Best way here is to count the matches. There are 12.
So it's a good chance you need to end up with 3 squares of side length 1 each without any shared sides.
5 seconds later you have the solution.

"The only difficult part is selecting which sticks to move."

I looked at the rules, realized there was nothing against stacking the sticks, so I took two stick that form the upper right square and stacked them on random other sticks for the the first two moves. The third move was just moving one of the stacked sticks to be on top of a different stick. It technically satisfies all requirements since the stacked sticks are still part of a square, it's just that that side happens to be identified by two stacked sticks instead of a single stick.

"Did you figure it out?"
Finally, at long last, I can say yes to one of these

There's no rule about overlapping the matches...
So in theory, you could just move two of the corner matches and overlap them with other matches, and then move one of the overlapped matches on top of another one (making 3 moves)
Example:
_ _
l_l_l
l_l_l

It already matches the requirements. No sticks are broken, There are three squares of equal size and each stick is part of a square. So my solution is to pick a stick, move it twice, and move it back to it's original position.

Apparently everybody in the comments is extremely intelligent and must tell it.

This one actually took me a while, especially when I was told that every stick must be part of a square. I did eventually get it, though.
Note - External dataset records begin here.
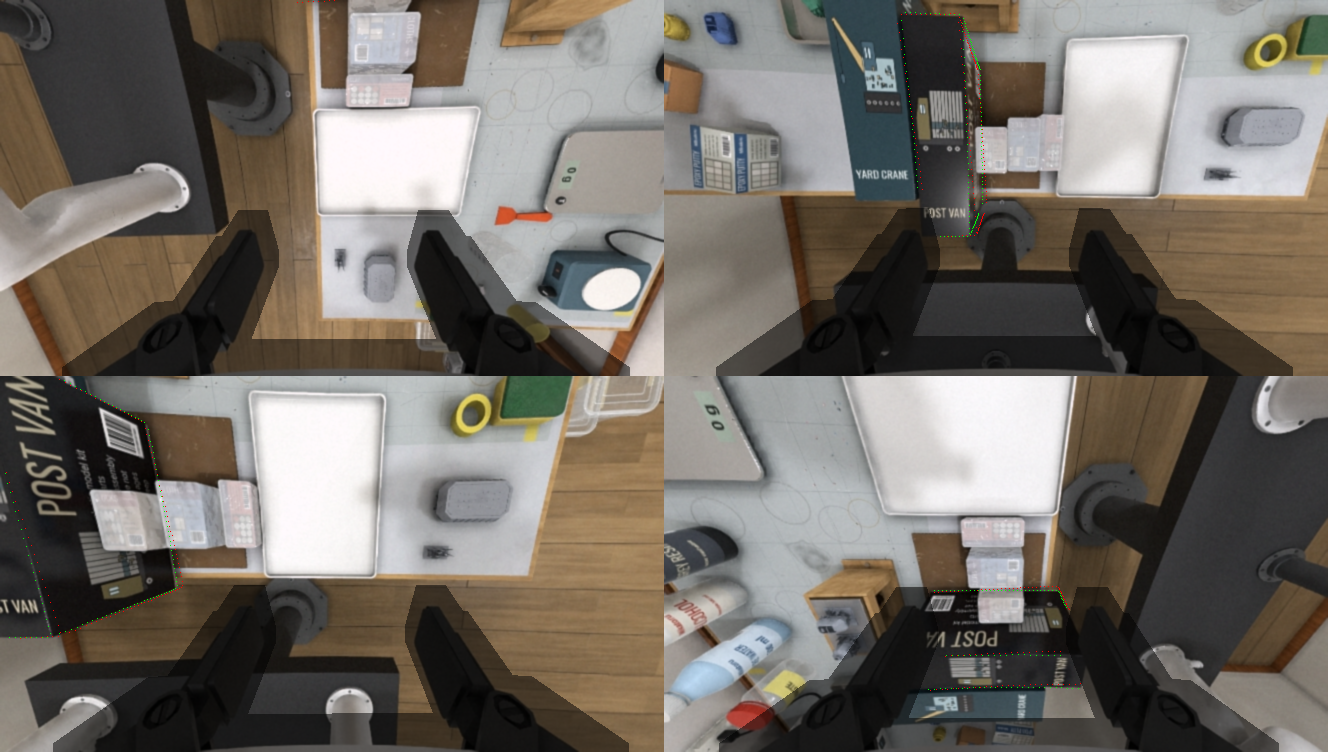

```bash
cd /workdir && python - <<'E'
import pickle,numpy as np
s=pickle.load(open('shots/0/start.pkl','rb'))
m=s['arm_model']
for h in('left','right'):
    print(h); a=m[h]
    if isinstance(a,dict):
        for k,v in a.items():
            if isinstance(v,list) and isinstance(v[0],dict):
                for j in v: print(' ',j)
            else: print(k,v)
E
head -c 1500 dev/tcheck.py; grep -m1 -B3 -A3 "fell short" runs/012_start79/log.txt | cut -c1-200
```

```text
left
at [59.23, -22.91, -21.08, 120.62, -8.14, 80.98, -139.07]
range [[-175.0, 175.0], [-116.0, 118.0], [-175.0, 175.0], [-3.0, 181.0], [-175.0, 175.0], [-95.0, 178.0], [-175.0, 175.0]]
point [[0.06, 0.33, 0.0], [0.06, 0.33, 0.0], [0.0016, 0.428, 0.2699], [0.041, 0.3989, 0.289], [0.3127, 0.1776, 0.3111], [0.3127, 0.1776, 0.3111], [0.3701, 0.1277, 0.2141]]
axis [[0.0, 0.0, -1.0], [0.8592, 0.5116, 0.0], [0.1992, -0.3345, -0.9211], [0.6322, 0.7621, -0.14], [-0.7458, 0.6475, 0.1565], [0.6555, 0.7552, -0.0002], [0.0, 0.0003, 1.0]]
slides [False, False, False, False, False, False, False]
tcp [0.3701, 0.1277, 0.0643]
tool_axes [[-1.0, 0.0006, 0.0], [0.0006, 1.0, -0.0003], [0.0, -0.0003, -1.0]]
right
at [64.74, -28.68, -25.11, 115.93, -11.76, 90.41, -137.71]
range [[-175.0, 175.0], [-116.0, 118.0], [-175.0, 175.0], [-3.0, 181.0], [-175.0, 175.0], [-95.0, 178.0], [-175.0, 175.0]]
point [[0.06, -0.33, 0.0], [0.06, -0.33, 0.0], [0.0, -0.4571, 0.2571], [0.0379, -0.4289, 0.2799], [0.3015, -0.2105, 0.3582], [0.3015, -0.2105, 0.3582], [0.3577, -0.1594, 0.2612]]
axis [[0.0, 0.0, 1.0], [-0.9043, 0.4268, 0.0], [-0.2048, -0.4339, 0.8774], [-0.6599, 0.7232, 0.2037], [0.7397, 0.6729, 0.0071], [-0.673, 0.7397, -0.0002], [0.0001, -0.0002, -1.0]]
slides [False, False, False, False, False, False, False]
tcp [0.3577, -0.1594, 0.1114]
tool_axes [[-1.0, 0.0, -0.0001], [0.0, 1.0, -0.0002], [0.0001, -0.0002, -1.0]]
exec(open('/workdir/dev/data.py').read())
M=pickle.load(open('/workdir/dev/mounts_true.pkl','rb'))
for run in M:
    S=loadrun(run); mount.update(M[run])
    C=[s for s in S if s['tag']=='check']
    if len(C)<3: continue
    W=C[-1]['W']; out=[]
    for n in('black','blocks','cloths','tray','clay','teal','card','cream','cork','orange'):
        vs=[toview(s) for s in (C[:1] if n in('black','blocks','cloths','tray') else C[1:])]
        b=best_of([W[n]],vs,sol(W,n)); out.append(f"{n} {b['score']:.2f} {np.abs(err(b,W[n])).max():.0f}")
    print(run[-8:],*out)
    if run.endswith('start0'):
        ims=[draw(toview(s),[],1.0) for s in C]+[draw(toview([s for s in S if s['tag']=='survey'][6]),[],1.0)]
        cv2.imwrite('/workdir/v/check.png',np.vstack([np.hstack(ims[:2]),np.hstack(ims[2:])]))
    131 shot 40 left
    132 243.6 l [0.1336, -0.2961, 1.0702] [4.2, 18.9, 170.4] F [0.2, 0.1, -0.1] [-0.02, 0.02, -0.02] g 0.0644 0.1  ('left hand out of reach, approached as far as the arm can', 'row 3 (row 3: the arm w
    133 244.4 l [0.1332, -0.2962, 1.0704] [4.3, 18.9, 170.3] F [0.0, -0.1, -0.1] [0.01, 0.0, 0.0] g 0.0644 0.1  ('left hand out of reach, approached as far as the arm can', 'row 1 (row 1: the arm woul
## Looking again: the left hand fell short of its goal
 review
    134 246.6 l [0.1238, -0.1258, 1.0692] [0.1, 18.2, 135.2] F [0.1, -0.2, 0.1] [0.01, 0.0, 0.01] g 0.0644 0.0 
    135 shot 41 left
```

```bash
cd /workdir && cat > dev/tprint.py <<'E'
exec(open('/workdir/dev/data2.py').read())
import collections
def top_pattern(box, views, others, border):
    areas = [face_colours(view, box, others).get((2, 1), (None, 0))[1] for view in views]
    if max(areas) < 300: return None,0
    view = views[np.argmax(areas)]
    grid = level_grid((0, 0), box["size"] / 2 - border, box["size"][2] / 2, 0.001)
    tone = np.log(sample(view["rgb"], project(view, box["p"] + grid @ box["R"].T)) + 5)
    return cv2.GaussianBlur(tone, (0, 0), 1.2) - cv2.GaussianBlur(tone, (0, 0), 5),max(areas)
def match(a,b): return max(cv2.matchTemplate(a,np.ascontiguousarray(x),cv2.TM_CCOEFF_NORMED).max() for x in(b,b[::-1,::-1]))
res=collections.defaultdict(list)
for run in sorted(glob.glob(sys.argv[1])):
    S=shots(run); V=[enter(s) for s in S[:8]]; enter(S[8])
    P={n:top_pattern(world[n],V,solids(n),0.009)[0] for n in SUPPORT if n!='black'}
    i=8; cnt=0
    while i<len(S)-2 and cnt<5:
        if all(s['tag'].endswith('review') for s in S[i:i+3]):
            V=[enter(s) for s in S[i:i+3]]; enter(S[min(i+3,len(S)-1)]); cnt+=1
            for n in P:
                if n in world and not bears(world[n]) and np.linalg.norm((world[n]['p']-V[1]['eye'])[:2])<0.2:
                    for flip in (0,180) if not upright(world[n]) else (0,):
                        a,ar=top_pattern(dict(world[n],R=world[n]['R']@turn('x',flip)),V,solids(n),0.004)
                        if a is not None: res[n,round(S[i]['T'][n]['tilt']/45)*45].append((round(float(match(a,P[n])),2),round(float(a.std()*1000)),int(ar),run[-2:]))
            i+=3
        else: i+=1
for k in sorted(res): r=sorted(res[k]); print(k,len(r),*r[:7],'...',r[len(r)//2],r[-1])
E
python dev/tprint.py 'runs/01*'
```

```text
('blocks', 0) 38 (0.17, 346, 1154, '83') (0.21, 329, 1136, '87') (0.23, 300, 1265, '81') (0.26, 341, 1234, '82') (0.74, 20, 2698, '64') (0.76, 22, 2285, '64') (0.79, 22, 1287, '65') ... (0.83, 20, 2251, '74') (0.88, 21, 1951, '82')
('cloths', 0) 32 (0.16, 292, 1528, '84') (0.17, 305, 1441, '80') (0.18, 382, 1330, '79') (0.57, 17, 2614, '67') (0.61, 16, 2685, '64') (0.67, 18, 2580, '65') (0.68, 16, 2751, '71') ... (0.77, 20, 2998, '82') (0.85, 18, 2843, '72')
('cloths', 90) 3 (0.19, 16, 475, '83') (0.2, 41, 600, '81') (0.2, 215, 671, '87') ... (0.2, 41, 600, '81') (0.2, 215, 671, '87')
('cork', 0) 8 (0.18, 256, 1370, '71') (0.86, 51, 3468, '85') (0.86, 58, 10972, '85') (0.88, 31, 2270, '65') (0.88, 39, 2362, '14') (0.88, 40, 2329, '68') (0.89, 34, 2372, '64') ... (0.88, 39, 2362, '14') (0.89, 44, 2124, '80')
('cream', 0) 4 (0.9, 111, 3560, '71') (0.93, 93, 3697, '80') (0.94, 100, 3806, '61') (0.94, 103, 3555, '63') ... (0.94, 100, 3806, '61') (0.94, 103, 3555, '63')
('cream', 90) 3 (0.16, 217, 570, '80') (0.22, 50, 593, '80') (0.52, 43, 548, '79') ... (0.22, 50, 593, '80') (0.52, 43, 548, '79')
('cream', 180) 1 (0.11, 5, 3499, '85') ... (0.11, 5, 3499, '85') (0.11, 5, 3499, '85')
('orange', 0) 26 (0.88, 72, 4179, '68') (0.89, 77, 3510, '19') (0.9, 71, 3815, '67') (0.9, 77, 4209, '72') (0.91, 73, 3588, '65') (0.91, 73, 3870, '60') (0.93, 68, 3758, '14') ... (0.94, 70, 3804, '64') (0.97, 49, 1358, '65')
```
My solution was, to simply lay two corner-sticks on top of any other stick. One of those I move again, so I use up the three moves. I end up with exactly three squares of the same size, non of the sticks are broken and every stick is part of a square. It is never stated that you cant use two sticks to form the same side of a square.
I feel kinda dumb for not finding the real awnser though, but I have wasted a lot of time in the past on puzzles with only some dumb "cheat awnser", that now I always just cheat :D

Simple. All you need to do is pick two sticks that form an outer corner of the large square, and place those on top of any other sticks. Then, without disturbing anything else, just rotate any stick by 180 degrees. The result would be an "L" shape consisting of three equal squares, made in three moves, with no sticks broken, and every stick is part of a square.

not a fan of the spam-ad level bait titles. i'm this close to unsubscribing because of them

Just move three sticks in random places until you're left with three squares

The only difficult part was the rules being unclear.
Could there be more than 3 squares as long as only 3 were of the same size?
Overlapping?
Does being a diagonal of a square count as being a part of it?

As it was said to be "extremely hard", I started to think about all
sorts of weird 3d things and such. Until I eventually figured out how
easy it is... I thinks this might be a good life lesson; if the think
something is hard we make it hard.

I liked it better when you posted high level thoughtful math content.

I solved it !

Eh, you could have explained the rules more clearly, I didn't understand what moves were illegal/legal. For instantaneously, when you said you couldn't break the matchsticks, I didn't understand what you meant by that, and I didn't know if rotation, or diagonal matchstick placement was acceptable. I didn't know that moving the matchstick down, and then across also, constituted only 1 move instead of two, because of the lack of clarity over diagonal moves.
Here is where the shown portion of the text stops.